Beardsley I didn’t make that comparison mainly because Darger’s work is so much more novelistic; so I didn’t go there. But it is an interesting avenue for someone to explore.
Ebony Castle’s work sometimes strikes me as a kind of infinite ocean of associations with so many things—other artworks, people, places, and all sorts of diverse cultural references.
Beardsley The appropriated imagery within Castle’s work was one of the ways he learned how to make art. He was looking at the way other people did things, and copying those things and learning from them. What’s interesting to me is how far behind he eventually left a lot of that. He would learn some techniques from these transcriptions. He would repeat an image a few times, but most of the things he made came from his own memory; he really inhabited his own world.

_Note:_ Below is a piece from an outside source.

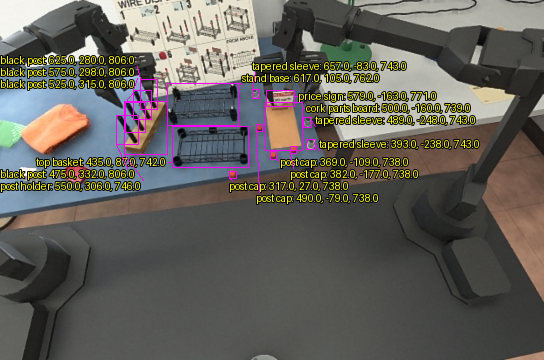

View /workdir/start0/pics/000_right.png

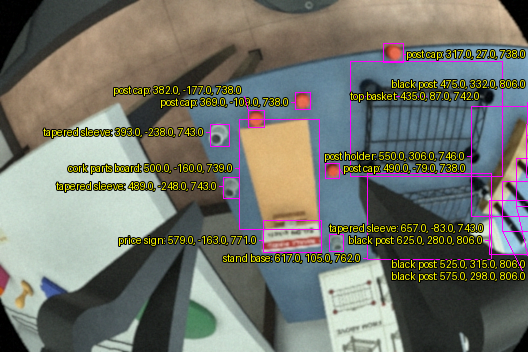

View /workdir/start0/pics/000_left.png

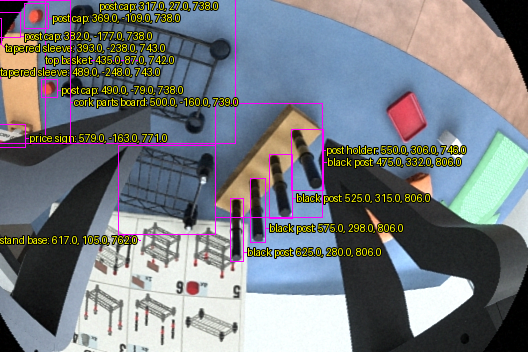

Ebony From the beginning of this book project, through to the end, what for you has changed in the way you think about Castle’s work? And what do you think is most important about Castle’s art—why should young people in particular pay attention to it?
Beardsley The two questions are related. What changed for me as I worked on the book was a greater appreciation for the richness and diversity of the work. I came to the project knowing about the drawings mostly. That turned out to be just one rather small part of his production. As far as the diversity of his work, he clearly had an incredibly restless creative impulse that found its way into so many different mediums, subjects, and areas of human experience. For people considering a career in art, he exemplifies the range of what is possible, and also what can be accomplished with determination and, well, pure joy.
John Beardsley, a New York-born writer, curator and educator, is the curator and author of many museum exhibitions and publications, and several books on contemporary art.
David Ebony is a Contributing Editor of Art in America, a senior editor at Snap Editions, New York, and the author of numerous artist monographs.